Camouflaging is a widely used concealment tactic across the animal kingdom, but when is it actually beneficial for an organism to use? In this talk, we focus on analyzing when it is worthwhile for a pursuer to utilize motion camouflage (MC) amidst uncertainty in when an evader will feel threatened and attempt to escape. Using MC movement techniques to trick an evader's visual system into believing that a pursuer is less threatening than they actually are has been observed in hover flies during mating rituals and in dragonflies during territorial disputes. To ground our discussion in a concrete example, I will focus on mathematically modeling biologically observed MC behaviors exhibited in hover fly pursuit-evasion interactions. In this model, the evader's escape attempt time occurs as the result of a nonhomogeneous Poisson point process governed by a rate function that is dependent on the pursuer’s state and the evader’s position. I will then present a general mathematical framework to determine when MC tactics may be worthwhile for an energy-optimizing pursuer, and I will highlight the resulting sequence of Hamilton-Jacobi-Bellman (HJB) partial differential equations which encode the pursuer's optimal trajectories. After presenting the model and mathematical approach, I will show a selection of numerical simulations and statistics that reveal the existence of a specific parameter regime for the rate function in which MC tactics are useful.
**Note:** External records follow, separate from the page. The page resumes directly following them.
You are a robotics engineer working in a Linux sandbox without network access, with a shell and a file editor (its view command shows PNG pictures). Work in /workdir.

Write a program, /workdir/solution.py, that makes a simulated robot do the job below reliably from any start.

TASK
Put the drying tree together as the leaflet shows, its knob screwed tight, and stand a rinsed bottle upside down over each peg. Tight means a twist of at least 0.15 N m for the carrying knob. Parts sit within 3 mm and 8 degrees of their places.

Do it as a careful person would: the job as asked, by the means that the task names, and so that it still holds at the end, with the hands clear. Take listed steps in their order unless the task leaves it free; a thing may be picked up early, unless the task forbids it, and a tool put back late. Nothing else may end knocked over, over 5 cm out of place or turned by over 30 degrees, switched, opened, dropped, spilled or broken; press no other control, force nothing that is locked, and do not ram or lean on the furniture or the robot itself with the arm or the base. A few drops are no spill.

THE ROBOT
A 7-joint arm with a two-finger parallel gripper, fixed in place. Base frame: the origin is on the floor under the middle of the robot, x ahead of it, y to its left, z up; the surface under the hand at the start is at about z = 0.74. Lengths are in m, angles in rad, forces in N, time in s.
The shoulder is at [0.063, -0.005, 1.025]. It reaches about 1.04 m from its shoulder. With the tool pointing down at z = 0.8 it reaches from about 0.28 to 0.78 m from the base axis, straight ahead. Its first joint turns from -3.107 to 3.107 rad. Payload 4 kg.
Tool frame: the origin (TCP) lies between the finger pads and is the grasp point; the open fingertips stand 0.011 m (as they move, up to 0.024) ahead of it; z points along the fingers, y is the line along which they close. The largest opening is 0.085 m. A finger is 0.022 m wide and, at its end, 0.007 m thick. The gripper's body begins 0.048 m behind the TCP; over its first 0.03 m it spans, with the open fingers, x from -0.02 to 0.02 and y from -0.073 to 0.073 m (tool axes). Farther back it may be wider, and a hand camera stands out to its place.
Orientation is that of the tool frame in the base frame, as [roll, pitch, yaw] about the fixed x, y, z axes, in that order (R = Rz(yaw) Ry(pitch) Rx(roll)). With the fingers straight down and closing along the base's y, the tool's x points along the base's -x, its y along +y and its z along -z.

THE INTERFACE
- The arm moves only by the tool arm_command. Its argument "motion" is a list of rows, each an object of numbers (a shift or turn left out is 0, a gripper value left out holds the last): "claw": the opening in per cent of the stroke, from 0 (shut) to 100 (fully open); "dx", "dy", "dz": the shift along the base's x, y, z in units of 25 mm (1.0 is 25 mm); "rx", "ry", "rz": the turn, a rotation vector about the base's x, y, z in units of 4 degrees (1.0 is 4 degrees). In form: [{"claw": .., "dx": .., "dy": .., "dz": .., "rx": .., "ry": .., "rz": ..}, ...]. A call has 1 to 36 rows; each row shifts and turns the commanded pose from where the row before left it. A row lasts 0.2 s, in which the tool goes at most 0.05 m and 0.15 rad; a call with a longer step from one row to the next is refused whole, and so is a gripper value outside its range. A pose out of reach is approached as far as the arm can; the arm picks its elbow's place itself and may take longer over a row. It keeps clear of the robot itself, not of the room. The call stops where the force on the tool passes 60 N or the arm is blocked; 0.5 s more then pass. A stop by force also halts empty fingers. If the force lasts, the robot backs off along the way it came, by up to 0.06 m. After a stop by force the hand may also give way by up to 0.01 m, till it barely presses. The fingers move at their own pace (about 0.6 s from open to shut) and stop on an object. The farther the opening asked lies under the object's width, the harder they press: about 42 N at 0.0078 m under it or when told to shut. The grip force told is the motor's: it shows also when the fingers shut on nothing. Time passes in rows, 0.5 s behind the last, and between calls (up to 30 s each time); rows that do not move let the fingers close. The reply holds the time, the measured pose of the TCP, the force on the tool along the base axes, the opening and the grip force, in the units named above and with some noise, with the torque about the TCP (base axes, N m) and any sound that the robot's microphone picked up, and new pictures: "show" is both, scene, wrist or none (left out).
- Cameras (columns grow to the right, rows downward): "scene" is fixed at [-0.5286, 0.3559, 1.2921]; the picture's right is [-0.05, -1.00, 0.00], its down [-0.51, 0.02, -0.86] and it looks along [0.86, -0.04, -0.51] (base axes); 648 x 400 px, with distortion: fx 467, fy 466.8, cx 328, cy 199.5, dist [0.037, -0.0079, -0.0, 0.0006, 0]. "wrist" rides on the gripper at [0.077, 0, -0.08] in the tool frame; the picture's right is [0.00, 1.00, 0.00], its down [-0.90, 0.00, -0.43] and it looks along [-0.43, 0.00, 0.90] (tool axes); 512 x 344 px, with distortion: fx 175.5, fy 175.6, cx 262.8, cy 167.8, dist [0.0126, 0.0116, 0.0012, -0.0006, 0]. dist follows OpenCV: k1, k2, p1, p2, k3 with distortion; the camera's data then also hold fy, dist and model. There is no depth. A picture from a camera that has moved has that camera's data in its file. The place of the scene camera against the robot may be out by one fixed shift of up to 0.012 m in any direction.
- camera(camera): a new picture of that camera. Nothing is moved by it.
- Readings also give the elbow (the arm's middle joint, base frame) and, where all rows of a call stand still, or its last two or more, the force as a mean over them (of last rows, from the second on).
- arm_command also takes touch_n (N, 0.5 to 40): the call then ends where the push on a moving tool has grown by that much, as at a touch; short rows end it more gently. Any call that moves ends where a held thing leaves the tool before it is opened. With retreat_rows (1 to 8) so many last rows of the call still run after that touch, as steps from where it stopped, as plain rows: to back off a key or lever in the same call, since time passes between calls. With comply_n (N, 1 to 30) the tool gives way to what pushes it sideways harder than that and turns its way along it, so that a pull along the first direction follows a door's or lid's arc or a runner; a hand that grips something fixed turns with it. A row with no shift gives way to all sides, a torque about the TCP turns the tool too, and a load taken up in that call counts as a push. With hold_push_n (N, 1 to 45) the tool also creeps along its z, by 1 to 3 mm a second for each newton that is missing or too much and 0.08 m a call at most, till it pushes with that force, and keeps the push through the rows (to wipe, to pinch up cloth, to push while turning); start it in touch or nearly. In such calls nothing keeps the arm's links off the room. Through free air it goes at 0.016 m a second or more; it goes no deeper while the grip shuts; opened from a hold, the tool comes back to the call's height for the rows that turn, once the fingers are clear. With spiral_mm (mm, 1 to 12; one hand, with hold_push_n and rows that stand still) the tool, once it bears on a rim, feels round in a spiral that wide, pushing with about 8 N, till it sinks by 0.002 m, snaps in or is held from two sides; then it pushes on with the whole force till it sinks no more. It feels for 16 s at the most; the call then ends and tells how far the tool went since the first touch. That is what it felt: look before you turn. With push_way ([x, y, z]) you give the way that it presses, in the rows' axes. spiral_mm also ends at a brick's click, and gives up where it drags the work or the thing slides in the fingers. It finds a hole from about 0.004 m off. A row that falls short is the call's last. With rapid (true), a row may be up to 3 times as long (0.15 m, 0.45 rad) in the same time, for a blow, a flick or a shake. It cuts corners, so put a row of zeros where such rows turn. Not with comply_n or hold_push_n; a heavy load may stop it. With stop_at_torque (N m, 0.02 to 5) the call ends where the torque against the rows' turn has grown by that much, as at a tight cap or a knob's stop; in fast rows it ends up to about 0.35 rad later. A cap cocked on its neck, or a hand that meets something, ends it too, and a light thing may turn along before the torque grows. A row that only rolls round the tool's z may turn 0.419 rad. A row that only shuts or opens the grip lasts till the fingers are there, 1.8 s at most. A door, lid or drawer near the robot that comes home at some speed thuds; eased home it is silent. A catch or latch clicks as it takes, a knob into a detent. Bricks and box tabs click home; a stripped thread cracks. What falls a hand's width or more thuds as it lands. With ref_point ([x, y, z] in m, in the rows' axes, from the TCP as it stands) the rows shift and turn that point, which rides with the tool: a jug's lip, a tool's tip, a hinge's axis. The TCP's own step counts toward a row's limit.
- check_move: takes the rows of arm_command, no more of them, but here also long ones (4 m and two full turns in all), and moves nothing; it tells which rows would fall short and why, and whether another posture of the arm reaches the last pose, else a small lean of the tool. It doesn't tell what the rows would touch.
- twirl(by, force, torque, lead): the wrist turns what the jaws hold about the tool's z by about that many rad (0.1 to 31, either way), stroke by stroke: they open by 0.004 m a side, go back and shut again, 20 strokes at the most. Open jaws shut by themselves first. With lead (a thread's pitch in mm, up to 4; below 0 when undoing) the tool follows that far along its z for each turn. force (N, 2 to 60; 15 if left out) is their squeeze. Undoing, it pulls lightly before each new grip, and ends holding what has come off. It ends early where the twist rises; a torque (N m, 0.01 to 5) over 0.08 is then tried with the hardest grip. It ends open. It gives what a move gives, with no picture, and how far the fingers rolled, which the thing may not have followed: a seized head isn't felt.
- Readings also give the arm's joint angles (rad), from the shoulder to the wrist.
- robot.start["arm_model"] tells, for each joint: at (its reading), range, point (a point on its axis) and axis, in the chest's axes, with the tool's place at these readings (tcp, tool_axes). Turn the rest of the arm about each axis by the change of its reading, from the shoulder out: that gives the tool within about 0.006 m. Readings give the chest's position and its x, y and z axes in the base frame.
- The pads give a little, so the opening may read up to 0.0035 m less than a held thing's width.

Finally, I will wrap up our discussion with some suggestions for future expansions of the framework.
About the speaker:
Mallory Gaspard is a Postdoctoral Research Associate in the Leonard Lab and Levin Lab at Princeton University, mentored by Professor Naomi Ehrich Leonard, and Professor Simon Levin. She is broadly inspired by developing mathematical approaches to decision making and optimal control under uncertainty, particularly to solve problems arising in technological, ecological, and sociological contexts. As an applied mathematician, she aims to use these approaches to reveal insights into the “why” behind physical phenomena and provide recommendations for the design or improvement of such systems. Mallory completed her B.S. in Mathematics and Applied Physics at Rensselaer Polytechnic Institute (RPI) in December 2018, followed by her Ph.D. in Applied Mathematics at Cornell University in summer 2025. At Cornell, Mallory’s doctoral research focused on developing dynamic programming based frameworks for optimal control under uncertainty to determine driving strategies in the face of limited traffic signal timing information, to compute enhanced driving directions that also provide lane change timing and effort information, and to better understand when predators in the animal kingdom might decide to utilize motion camouflage tactics while pursuing prey. At Princeton, Mallory is both extending and broadening these mathematical approaches to enhance our understanding of collective behavior in large scale systems of interconnected individuals (e.g., living organisms, technological devices) to investigate the roles that social connections play in shaping outcomes and to deepen our intuition about life-event timing in ecological contexts.